Tuesday, July 21, 2009

Vacation Lessons: Breaking And Entering

I have returned from a much needed beach vacation. There were many lessons to be learned from this, the first real vacation with my daughter. How to pack a weeks worth of baby paraphernalia into a 2 door hatchback. How to remove a hook from an angry stingray without getting the Steve Irwin treatment (RIP). The most important lesson I learned on this trip was to use caution when packing up a Yakima Skybox 16. For some reason after packing it up for the drive home, the locks on both sides of the box broke and I couldn't get the thing open. I called REI where I purchased it and pleaded my case. At first they wanted me to bring it into the store so they could check it out. I told the manager this was no good because I had baby gear in the box that I need right away. His solution was to go ahead and get into the box by any means necessary and bring in what was left of the box for an exchange. This was intriguing. I get to break the box open? Tee Hee!

With visions of circular saws, guns, crow bars, and small explosive devices dancing through my head, I hurried to the basement to choose my weapons. This is what I came up with.

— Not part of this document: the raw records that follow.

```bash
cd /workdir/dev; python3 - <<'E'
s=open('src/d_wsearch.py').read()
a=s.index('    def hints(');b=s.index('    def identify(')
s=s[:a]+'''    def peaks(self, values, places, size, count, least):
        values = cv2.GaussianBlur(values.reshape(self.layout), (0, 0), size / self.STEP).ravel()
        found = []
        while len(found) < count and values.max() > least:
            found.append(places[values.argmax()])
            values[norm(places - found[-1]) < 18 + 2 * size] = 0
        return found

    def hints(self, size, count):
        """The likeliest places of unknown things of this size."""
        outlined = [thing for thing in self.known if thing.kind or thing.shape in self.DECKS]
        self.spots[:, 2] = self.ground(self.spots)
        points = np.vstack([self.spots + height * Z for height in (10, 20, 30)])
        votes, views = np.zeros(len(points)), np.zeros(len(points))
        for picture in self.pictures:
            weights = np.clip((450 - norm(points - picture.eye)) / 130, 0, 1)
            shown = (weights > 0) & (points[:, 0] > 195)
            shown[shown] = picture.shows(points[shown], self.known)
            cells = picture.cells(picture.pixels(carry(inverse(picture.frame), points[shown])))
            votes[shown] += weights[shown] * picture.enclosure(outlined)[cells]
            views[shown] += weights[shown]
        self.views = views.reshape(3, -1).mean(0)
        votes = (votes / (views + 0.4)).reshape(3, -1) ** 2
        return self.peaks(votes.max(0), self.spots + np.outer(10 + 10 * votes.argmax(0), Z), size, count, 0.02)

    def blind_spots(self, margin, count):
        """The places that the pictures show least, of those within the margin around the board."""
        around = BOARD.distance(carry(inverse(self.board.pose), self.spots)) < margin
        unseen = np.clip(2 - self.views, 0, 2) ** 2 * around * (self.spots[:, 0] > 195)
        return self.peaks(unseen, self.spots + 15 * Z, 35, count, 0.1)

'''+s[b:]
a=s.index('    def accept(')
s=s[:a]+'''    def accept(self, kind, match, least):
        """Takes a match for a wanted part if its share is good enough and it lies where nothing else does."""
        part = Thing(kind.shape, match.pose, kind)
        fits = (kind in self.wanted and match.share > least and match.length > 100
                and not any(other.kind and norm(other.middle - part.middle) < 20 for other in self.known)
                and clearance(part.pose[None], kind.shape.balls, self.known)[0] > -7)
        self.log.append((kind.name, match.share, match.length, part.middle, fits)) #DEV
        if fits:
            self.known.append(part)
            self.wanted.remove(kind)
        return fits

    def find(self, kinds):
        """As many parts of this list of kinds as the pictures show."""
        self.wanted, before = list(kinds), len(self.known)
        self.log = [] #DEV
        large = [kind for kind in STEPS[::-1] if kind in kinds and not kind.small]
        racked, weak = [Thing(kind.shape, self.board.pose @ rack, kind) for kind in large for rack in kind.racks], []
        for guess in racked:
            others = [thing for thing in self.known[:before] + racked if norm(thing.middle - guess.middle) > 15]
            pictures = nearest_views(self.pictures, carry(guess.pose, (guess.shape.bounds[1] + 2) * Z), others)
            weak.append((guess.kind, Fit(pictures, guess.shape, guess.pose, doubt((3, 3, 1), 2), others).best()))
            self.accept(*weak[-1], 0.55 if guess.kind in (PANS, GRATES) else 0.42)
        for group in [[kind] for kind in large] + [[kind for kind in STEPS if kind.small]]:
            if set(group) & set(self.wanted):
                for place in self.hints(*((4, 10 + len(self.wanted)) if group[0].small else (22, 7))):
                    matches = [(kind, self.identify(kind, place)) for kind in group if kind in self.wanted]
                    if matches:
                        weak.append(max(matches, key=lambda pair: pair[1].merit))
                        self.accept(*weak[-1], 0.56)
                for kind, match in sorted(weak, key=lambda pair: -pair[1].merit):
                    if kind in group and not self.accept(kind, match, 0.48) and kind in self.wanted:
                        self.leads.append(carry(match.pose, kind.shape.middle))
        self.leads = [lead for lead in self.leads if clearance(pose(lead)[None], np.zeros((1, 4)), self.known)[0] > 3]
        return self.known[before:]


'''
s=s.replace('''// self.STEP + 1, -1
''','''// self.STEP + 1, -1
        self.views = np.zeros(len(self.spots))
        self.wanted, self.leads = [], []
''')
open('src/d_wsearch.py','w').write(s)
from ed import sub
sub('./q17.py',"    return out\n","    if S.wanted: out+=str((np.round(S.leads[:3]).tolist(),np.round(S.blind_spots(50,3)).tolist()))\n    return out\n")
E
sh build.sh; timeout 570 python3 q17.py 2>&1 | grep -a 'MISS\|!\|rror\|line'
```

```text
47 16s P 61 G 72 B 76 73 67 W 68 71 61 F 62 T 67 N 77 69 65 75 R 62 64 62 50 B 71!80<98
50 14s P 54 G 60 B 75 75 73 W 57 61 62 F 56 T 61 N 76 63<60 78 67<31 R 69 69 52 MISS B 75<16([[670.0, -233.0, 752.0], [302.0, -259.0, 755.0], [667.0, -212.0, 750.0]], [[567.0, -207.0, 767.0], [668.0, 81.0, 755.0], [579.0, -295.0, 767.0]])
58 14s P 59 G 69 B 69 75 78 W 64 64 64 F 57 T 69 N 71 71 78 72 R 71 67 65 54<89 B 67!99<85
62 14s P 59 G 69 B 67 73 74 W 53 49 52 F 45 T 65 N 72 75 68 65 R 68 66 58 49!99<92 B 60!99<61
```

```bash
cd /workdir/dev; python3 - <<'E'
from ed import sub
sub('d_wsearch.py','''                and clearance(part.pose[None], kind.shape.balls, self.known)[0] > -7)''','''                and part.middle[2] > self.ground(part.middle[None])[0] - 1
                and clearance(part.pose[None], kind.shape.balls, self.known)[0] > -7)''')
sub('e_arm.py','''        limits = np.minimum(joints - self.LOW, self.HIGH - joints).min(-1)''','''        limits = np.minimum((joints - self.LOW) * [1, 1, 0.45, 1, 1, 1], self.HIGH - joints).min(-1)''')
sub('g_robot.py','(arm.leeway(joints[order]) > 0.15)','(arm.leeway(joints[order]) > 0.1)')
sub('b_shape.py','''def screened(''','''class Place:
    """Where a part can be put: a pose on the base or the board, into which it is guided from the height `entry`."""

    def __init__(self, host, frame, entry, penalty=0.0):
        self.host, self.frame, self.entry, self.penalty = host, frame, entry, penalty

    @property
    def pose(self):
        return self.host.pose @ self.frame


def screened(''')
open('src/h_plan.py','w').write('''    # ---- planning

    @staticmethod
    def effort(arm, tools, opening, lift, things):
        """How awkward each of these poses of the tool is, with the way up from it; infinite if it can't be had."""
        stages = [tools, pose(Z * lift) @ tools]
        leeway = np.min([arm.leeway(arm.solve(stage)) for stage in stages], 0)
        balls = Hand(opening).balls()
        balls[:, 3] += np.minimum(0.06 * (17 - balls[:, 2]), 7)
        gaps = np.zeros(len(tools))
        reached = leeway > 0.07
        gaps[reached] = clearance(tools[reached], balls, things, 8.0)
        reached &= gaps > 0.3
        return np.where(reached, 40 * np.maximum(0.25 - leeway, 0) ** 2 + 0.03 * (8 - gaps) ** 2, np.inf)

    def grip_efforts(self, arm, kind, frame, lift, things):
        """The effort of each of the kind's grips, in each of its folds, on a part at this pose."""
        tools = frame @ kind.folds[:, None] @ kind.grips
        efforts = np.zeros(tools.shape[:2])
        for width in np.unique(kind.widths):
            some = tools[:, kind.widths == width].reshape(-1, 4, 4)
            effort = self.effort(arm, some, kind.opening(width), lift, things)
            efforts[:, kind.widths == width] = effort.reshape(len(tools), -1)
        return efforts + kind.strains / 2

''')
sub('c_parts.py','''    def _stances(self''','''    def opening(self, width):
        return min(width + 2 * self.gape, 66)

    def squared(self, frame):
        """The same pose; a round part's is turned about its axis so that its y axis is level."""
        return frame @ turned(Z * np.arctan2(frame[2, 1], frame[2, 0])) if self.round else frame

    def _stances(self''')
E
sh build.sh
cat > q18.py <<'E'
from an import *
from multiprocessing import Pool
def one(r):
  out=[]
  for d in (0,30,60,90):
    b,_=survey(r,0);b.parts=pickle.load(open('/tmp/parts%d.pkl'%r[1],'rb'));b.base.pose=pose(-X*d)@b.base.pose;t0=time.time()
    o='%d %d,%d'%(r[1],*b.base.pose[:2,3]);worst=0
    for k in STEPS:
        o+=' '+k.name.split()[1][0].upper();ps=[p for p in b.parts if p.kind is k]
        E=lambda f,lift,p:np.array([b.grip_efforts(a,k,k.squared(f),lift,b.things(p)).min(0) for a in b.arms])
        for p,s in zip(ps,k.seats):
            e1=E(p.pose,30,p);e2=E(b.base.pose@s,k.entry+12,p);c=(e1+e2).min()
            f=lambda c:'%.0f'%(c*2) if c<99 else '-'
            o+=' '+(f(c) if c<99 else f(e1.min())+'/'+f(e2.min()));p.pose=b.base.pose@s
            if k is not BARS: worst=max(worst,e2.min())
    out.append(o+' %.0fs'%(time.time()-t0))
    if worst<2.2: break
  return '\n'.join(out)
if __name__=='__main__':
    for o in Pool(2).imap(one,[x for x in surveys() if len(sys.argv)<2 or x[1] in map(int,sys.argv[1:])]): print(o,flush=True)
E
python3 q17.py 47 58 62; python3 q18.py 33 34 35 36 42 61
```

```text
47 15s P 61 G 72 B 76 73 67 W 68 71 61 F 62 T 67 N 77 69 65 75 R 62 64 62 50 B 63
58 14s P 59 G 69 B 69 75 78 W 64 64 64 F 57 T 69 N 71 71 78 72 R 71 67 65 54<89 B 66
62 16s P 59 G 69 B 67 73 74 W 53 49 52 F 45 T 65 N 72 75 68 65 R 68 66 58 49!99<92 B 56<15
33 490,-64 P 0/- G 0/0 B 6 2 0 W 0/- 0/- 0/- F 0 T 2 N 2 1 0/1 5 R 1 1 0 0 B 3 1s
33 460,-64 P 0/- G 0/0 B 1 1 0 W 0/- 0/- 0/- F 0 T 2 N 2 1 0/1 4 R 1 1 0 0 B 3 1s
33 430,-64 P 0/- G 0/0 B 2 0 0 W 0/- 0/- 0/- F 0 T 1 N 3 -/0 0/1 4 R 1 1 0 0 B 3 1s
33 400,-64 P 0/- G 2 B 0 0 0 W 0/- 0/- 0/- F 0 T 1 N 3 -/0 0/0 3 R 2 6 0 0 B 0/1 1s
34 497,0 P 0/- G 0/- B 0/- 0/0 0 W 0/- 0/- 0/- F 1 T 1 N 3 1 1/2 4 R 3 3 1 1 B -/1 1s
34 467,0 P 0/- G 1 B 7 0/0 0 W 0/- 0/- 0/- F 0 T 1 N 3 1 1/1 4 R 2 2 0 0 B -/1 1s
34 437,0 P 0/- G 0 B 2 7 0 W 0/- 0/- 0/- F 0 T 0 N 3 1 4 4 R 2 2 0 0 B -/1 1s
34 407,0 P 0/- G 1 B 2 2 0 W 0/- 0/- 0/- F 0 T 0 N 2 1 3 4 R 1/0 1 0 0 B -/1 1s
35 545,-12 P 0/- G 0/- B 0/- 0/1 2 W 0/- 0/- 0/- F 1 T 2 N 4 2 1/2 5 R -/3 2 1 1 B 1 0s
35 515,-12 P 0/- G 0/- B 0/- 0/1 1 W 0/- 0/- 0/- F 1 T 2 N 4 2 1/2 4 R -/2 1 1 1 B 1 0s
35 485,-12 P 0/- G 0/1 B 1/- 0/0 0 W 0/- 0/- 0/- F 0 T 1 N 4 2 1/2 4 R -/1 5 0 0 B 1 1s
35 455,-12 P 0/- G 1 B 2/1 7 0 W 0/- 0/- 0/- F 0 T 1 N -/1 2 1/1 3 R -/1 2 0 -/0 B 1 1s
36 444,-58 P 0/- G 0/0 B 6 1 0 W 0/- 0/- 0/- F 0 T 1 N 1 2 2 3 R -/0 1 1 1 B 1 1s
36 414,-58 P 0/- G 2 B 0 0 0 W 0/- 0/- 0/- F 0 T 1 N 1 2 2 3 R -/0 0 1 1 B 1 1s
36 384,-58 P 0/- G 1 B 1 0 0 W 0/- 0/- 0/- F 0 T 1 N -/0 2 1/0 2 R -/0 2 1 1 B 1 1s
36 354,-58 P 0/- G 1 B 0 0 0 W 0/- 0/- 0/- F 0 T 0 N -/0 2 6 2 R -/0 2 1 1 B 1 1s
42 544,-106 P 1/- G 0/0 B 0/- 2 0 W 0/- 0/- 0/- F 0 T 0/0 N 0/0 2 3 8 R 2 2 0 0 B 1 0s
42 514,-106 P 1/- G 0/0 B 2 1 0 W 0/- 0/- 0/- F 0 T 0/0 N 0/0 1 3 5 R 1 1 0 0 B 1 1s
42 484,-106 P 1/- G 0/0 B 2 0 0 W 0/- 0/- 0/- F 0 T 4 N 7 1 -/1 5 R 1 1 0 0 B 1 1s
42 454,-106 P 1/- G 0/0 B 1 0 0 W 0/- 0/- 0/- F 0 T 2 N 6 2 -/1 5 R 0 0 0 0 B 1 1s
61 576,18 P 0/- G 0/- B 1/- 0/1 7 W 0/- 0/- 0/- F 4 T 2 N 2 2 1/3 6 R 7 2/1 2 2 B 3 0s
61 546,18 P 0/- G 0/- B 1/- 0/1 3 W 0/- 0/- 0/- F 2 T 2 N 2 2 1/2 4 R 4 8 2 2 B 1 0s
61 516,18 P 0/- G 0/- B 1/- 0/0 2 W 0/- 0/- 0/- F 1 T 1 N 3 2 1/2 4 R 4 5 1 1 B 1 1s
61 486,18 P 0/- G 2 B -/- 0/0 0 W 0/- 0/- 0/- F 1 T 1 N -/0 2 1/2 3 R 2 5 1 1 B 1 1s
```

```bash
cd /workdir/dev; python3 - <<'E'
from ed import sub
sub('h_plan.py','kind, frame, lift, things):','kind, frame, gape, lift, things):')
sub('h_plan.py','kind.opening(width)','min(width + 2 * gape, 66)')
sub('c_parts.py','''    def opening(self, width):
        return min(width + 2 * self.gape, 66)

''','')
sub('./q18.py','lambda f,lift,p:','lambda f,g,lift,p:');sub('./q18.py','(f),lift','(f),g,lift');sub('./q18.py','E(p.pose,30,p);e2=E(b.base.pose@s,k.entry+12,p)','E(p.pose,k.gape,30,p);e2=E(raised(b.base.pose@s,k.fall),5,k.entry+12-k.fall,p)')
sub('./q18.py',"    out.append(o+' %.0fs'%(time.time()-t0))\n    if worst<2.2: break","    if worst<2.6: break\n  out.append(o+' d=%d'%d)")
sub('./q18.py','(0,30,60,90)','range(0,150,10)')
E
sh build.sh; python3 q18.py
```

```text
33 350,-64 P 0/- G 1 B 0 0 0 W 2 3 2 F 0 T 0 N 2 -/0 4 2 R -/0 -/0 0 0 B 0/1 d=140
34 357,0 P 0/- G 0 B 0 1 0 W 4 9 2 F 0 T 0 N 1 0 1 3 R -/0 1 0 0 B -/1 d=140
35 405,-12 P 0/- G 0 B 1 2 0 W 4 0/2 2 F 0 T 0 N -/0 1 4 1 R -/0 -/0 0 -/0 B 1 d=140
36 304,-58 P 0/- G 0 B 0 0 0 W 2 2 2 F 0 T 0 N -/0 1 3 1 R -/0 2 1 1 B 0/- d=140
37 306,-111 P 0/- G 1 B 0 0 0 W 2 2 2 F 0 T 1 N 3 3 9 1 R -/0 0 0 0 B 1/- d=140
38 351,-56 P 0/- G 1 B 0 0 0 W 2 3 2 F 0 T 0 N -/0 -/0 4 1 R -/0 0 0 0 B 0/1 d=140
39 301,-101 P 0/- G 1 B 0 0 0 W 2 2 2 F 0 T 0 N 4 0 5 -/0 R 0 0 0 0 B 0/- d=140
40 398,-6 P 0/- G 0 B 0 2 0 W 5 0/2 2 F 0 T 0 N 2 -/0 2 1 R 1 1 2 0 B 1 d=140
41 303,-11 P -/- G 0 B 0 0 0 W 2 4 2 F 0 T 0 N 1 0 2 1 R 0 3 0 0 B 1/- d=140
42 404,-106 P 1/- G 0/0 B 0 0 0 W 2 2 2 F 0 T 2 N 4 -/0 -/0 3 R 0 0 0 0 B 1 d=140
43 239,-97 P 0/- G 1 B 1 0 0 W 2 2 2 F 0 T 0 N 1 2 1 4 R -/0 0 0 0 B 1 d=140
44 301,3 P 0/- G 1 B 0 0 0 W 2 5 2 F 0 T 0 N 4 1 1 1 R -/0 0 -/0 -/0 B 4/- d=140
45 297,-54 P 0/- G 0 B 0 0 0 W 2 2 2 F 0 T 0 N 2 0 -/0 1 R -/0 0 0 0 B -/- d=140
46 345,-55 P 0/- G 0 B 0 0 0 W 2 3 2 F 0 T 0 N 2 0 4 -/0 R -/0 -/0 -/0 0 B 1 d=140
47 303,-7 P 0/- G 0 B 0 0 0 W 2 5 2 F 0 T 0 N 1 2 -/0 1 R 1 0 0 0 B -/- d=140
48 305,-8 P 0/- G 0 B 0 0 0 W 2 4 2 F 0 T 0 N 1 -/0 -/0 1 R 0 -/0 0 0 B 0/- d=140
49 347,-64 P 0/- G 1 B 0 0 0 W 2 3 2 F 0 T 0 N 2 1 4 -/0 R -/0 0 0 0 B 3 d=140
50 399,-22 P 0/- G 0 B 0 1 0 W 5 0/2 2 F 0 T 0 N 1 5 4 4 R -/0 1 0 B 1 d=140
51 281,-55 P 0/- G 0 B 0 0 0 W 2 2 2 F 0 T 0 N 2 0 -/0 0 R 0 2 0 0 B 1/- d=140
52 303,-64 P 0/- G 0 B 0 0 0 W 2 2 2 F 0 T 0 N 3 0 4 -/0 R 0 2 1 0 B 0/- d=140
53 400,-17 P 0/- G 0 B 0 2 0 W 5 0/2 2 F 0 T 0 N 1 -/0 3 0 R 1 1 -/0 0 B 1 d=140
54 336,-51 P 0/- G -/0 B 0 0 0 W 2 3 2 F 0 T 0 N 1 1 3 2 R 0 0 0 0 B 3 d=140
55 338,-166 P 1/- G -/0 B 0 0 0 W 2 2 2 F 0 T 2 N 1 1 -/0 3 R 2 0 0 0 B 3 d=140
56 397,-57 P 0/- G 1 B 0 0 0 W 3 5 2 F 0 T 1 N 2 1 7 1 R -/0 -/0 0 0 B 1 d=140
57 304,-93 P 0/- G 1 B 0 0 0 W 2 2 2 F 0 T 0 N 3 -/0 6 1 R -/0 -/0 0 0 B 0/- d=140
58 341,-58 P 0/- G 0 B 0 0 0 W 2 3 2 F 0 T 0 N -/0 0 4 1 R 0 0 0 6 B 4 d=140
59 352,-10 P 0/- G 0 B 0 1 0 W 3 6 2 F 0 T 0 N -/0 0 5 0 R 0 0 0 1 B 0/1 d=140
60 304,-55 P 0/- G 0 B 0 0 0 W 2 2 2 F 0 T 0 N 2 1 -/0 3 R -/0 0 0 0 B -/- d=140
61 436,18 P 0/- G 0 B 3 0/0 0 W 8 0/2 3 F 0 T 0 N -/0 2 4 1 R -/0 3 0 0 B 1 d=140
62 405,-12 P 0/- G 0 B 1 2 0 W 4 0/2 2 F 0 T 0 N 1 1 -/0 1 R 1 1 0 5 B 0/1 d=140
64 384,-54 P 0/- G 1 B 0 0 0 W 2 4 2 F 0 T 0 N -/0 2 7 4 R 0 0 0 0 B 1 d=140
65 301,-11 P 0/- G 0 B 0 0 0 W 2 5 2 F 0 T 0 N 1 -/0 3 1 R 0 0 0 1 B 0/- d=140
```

After a few attempts with the mini crow-bar I realized the folks at Yakima wouldn't have designed this to be easily thwarted by a crow-bar. Next up was the Dremel Tool with cutting wheel.

The Yakima Skybox proved no match for the 14 year old Dremel. A few quick cuts around the top hinge rivets was all it took.

Now it's off to REI to get another one.

While at the beach we rented bike for the week so there was a lot of beach biking going on.

Single F*cking Speed.

Yesterday, on my first commute ride in over a week I was confronted with something wonderful, a 5 bike stack up waiting for the light to cross Connecticut.

Oh traffic light, let my people go...

The last and second most important lesson I learned while at the beach was that New Belgium's Skinny Dip summer brew is ding darn delicious!

Vacation's over, time to ride twice a day again. Freakin' Sweet...

After taking the Skybox to REI they hooked me up with a brand new Skybox 18. That's right 2 more cubic feet of storage space.